In our May 2026 Community Chat, and with members of the Caribbean tech community, Tamira La Cruz, an Economic Development Advisor and Private Sector Specialist based in Curaçao, and Natalie Maharaj, a Digital Transformation Consultant and Responsible Technology Advocate based in Trinidad and Tobago, the panel discusses: AI literacy in the Caribbean; SIDS investing in tech development; and privacy and consent in AI.
This episode is also available on SoundCloud, Apple Podcasts, Spotify and Amazon Music.
As artificial intelligence (AI) becomes increasingly embedded in business, government, education and everyday life, Caribbean countries have a unique opportunity to position themselves for the digital future. However, we cannot limit our digital future to just using technology others have developed. To truly realise economic resilience, competitiveness and sustainable development, we must be knowledgeable and proficient enough to empower ourselves and chart the future we want.
In this month’s Community Chat podcast episode, we explore some of the critical pathways for the Caribbean region’s tech development – not only as the business space but also, and perhaps more importantly, as a society.
Introducing our guest panellists

Tamira La Cruz, MBA (The Wharton School, Boston University), provides technical assistance to small Caribbean states to strengthen competitiveness across targeted economic sectors and state-owned enterprises, on behalf of multilateral agencies and development banks. Currently, she manages the programme to reform the business enabling environment and increase competitiveness in Curaçao, funded by the Dutch Government.
Given its potential and critical position in the Caribbean, the technology sector is a focus sector. As such, Tamira has conducted baseline studies for the sector in Curaçao, ensured that Curaçao firms are part of Carib-Export’s Digital Checkup, and actively advocates for digital transformation and for Curaçao tech firms to co-create solutions that the government and the private sector need.
An active member of the business community, Tamira previously served on the board of the Curaçao Chamber of Commerce and has advised domestic and multinational enterprises on strategic growth throughout the Caribbean.

Natalie Maharaj is a results-driven Digital Transformation Consultant and Responsible Technology Advocate with over 25 years of experience leading multi-sector technology initiatives.
Natalie has always promoted Digital Citizenship; her passion for Responsible AI and Technology has earned her a scholarship with Stanford University to pursue a course in Ethics and Technology Policy.

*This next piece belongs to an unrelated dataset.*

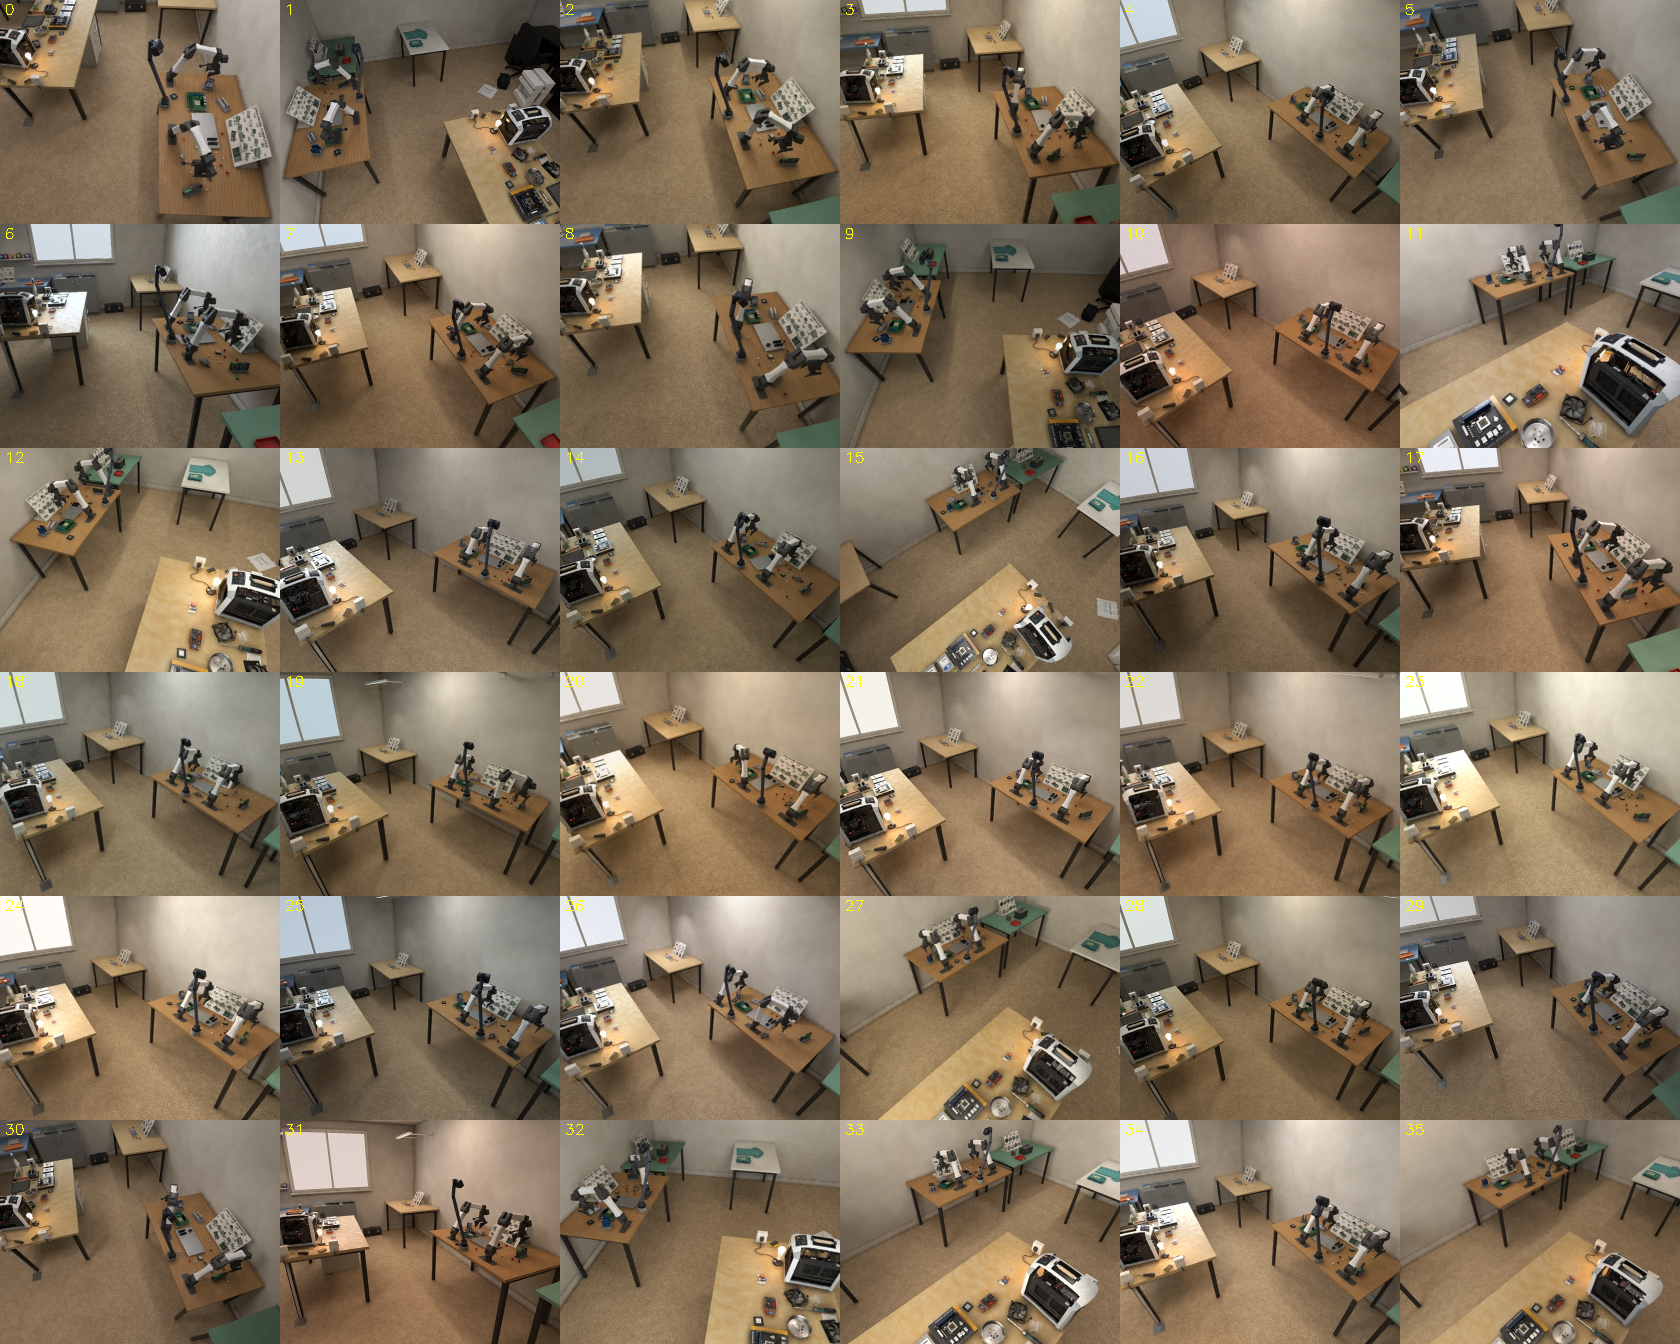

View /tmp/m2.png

With a Master of Science in Operational Cybersecurity, a Post Graduate Diploma in Business Administration and a Bachelor of Science in Computing, she possesses deep expertise in ICT Governance, Digital Transformation, IT Security Resilience, and ICT Program Management. She currently serves as the Vice President of the Information Systems Audit and Control Association (ISACA) Trinidad and Tobago Chapter, the local branch of an international body that educates and certifies ICT Audit, Risk and Security Professionals.
The topics discussed
We kicked off this Community Chat by discussing AI literacy in the Caribbean, which has overtaken digital literacy as a priority in the minds of policymakers and industry. However, although the subject is relatively new, and noting the approach taken to digital literacy—which has generally been implemented via short-term or ad hoc programmes rather than more comprehensive, longer-term interventions—the effort required to properly address AI literacy does not appear to be readily evident.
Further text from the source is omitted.